In 2007, Felix saw an advertisement on TV for a lecture at the University of Iceland by renowned surgeon Dr Jean-Michel Dubernard who is known for performing the first successful hand transplant in 1998. Dr Dubernard told him that there was a possibility of performing the operation, but he would need to move to France for the preparations.

The surgeon accepted his application four years later after which he launched a fundraising campaign to arrange money for the operation.

On the 23 year anniversary of his accident on January 12 this year, Felix had a double arm and shoulder transplant in a 15-hour surgery.

After hundreds of hours of rehabilitation work, Felix can now move his arms. He is now fighting to hug his children again and his wife and grandchildren for the first time.

“The first thing I thought was who the f**k does this on purpose, because the pain when I woke up was so excruciating. It was like there was two trucks parked on each of my shoulders. Having been through hospitalization before I kind of knew the first time it feels like the end of the world and that you’re going to be a patient for the rest of your life. But when you recover you know it’s just temporary this s**t will pass so I put my heels down and put my head down,” Felix was quoted according to Daily Star.

He said, “The feeling in the nerves can be a little painful when they grow. If you poke my arm I can feel the nerves inside even if I can’t feel the skin.”
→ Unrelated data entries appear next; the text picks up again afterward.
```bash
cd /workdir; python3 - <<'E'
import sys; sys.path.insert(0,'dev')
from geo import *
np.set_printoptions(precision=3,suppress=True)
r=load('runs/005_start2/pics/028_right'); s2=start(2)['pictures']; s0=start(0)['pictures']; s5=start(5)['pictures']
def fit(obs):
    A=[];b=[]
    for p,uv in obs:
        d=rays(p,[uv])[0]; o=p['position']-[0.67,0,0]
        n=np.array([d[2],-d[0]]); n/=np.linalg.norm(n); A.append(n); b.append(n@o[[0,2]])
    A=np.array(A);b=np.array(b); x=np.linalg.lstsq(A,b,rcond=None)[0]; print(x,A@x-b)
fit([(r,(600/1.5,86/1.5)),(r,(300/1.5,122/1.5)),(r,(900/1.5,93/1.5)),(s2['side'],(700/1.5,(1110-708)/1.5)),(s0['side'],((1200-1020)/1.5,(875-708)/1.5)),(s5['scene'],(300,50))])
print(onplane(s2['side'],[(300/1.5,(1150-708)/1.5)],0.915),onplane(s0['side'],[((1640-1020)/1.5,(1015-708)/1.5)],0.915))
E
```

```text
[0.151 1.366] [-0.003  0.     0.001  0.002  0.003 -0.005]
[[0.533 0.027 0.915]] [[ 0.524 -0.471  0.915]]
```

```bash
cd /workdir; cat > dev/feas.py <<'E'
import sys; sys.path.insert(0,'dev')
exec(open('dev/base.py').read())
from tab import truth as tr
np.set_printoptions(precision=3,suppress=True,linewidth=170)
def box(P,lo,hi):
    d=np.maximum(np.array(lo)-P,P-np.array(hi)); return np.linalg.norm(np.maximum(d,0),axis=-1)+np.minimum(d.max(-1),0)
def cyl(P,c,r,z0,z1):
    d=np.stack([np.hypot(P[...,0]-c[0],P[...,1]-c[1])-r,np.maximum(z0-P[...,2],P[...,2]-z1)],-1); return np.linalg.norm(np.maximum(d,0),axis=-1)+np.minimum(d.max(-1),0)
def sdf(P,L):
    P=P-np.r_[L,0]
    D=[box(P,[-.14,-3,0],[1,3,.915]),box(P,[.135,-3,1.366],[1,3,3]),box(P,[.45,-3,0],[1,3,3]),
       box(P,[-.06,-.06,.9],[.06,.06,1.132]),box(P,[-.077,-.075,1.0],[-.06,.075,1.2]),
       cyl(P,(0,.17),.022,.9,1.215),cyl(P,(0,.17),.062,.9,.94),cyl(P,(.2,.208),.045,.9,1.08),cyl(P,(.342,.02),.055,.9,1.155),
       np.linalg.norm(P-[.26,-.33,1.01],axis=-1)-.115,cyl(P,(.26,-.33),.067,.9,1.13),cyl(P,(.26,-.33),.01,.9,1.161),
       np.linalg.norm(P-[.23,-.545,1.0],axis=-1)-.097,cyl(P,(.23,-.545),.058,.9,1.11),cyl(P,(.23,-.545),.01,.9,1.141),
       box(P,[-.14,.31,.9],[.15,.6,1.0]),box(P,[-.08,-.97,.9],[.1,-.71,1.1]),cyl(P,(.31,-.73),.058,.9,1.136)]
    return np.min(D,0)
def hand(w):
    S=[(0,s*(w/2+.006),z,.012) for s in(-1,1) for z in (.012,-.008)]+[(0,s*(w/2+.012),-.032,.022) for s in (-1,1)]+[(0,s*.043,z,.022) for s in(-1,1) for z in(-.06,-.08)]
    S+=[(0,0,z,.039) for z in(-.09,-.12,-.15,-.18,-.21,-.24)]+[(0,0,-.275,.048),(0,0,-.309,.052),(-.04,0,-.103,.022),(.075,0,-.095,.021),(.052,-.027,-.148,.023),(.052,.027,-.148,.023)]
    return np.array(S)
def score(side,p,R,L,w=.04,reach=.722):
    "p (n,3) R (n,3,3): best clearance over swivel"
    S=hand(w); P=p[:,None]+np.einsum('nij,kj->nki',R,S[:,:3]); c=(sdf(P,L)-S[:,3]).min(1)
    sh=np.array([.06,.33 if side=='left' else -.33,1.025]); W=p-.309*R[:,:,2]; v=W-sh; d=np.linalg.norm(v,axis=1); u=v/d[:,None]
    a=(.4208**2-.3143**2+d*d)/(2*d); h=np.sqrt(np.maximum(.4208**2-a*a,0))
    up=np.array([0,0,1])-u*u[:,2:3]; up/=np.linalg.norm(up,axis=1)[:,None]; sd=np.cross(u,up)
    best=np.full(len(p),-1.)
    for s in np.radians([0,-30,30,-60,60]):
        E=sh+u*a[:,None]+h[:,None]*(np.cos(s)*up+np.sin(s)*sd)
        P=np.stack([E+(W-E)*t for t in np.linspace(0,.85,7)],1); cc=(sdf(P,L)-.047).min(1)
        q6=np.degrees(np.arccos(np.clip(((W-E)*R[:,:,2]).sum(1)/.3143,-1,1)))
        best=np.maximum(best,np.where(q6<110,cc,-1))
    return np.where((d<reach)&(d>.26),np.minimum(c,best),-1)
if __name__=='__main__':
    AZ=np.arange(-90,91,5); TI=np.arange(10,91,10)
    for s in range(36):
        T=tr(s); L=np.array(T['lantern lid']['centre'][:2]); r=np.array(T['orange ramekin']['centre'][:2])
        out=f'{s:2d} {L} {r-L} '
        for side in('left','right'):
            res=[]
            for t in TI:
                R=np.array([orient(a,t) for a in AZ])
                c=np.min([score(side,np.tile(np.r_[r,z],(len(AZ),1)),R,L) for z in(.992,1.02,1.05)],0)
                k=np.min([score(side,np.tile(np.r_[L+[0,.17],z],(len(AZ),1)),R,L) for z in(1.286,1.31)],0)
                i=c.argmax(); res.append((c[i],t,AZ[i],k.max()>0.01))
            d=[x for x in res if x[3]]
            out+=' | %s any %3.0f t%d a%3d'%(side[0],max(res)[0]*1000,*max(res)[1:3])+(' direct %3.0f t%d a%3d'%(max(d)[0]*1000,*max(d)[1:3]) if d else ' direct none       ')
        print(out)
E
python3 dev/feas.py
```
He added, “I am moving the elbow in water, my bicep is now working and that’s only five months after. I just noticed the veins in my arms are starting to expand in the heat and that doesn’t happen unless automatic nervous system is working. I am so hopeful that I am going to be able to move my hands as well which nobody expected, except me.”

He was laying on his back in recovery for six weeks.

In March, Felix was moved to rehabilitation. His body rejected the new limbs twice and he even got a painful skin fungus, however, Felix beat the odds and is making incredible progress.

Doctors said that nerves grow on average a millimeter every day. They estimate the nerves will reach his elbow in a year and his hands in two.

“I have achieved something that wasn’t supposed to be possible if I wouldn’t have pushed it and pushed it,” Felix said.